Responsabilidade presidencial civil – Enfim, da omissão presidencial em decretar Estado de Defesa para controlar a transmissão pandêmica, assim que contágio local se tornou epidêmico e potencialmente exponencial no território brasileiro, também emana responsabilidade civil da União para com pessoas (físicas e jurídicas) prejudicadas pela magnitude nacional – resultado cujo objetivo o instrumento emergencial presidencial tem a finalidade constitucional de evitar – assumida pelo novo coronavírus.

Como agente político e principal da União, enquanto pessoa jurídica de direito público, a mesma deve indenizar (parágrafo 6° do art. 37), em tese, sequelados e familiares de mortos pela covid-19, posteriores a março de 2020, bem como demais pessoas físicas e jurídicas (de direito público ou privado), especialmente empresariais cujos negócios foram deprimidos ou falidos pelos efeitos econômicos da pandemia.
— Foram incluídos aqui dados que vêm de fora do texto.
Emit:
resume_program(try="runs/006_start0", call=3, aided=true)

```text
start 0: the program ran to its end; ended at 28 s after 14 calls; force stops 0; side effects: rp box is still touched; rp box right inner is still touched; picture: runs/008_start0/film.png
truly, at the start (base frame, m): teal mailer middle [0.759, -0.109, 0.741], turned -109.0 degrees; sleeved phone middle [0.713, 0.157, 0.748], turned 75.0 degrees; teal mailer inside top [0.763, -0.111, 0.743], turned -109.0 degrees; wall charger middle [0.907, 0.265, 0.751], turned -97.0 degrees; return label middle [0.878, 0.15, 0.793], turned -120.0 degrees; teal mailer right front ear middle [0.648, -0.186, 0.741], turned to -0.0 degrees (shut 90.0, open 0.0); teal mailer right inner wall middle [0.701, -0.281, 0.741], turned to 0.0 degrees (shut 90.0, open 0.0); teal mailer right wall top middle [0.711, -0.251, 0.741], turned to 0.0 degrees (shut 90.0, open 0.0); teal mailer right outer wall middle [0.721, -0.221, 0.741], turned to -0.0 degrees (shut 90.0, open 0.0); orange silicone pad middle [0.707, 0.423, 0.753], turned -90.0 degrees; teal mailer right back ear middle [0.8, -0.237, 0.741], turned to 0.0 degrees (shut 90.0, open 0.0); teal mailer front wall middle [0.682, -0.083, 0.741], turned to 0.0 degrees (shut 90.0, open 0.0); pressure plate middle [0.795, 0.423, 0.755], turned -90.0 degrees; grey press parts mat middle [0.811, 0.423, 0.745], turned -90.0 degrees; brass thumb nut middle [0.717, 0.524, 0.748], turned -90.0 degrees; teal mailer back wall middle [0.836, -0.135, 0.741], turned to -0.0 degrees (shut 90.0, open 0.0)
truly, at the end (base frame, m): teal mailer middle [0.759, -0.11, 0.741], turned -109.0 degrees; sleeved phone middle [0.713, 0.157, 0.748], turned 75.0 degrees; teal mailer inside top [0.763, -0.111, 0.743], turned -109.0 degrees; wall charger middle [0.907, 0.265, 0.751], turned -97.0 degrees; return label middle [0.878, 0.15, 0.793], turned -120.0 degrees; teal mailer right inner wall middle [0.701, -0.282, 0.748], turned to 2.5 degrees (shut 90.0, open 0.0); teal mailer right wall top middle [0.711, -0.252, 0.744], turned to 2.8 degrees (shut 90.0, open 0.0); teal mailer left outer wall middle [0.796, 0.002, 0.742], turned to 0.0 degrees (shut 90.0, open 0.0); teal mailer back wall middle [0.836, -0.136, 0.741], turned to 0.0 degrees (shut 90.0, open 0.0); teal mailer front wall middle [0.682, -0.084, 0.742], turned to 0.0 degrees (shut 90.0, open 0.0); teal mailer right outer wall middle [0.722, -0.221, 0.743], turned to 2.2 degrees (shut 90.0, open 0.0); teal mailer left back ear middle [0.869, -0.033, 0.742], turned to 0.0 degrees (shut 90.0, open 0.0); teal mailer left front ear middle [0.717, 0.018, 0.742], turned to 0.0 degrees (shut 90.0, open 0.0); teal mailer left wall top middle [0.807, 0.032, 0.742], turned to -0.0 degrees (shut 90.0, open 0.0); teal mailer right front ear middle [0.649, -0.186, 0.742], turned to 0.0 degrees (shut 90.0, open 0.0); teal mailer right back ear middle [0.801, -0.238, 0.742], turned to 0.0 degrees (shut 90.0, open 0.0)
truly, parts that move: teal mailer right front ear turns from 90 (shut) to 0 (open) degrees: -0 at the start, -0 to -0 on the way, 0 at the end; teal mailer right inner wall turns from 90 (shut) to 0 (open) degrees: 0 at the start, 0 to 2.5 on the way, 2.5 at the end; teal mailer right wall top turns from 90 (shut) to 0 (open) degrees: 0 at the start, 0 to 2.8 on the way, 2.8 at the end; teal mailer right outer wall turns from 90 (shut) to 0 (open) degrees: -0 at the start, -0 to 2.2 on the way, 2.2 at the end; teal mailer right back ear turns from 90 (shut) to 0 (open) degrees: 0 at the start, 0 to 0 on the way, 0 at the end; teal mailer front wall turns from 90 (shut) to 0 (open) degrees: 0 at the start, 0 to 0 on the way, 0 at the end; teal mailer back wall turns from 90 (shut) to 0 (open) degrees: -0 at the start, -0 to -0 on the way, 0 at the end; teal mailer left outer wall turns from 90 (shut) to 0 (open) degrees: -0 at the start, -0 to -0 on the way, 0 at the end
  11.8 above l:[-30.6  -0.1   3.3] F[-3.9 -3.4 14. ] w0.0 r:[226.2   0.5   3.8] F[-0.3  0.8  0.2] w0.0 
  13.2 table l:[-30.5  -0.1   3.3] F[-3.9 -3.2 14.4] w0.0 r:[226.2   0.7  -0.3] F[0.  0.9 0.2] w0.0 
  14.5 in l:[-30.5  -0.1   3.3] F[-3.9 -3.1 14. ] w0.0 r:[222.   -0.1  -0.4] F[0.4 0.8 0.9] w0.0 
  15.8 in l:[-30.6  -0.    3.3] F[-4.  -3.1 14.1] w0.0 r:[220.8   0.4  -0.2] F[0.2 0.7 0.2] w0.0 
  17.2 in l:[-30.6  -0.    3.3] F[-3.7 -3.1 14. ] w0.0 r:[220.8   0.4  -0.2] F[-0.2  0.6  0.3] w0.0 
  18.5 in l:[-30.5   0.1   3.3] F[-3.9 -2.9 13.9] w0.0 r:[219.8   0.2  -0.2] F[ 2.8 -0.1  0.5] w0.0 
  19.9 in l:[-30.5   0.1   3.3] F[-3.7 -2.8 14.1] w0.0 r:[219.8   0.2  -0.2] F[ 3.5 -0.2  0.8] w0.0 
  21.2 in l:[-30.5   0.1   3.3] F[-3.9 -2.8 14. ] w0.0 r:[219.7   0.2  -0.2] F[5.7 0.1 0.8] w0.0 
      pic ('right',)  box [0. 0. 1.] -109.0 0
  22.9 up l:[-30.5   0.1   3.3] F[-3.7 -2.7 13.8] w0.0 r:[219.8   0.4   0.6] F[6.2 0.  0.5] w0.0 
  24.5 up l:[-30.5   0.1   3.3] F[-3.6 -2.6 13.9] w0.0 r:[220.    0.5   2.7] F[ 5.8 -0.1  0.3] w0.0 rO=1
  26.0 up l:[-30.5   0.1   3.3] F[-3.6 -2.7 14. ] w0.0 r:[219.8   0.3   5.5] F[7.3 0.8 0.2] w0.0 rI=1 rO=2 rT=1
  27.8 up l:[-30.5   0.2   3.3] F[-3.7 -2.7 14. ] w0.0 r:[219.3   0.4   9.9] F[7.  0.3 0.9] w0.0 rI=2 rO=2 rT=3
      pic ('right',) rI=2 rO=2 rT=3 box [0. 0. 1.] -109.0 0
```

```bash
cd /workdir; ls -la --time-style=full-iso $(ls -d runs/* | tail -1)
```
À União ainda cabe direito de regresso contra o Presidente da República (art. 37, parágrafo 6° in fine) para ressarcimento ao erário do que indenizar a terceiros – inclusive mediante indisponibilidade de seus bens particulares para tanto (parágrafo 4° do art. 37).

Dado que epidemias letais podem ser tão deletérias para economias nacionais quanto guerras, a inércia presidencial – atestada pelo desprezo presidencial do Estado de Defesa para conter o alastramento do novo coronavírus pelo Brasil – responsabiliza a União, como pessoa jurídica de direito público, pelos prejuízos econômicos ocasionados pela expansão da covid-19. Ao não instituir a legalidade extraordinária temporária do Estado de Defesa, o Governo Federal ainda deixou de prover o setor privado da economia, em âmbito nacional, que indicasse horizontes para suas atividades, conforme incumbência constitucional (art. 174 e seu parágrafo 1°).

Assim, à União – devido à omissão normativa presidencial contrária à contaminação nacional – cabe indenizar danos materiais e morais, de pessoas físicas e jurídicas, ocasionados pela progressão pandêmica no Brasil após março de 2020. Tais indenizações têm seu locus decisório na Justiça Federal (artigos 106 e 19, I).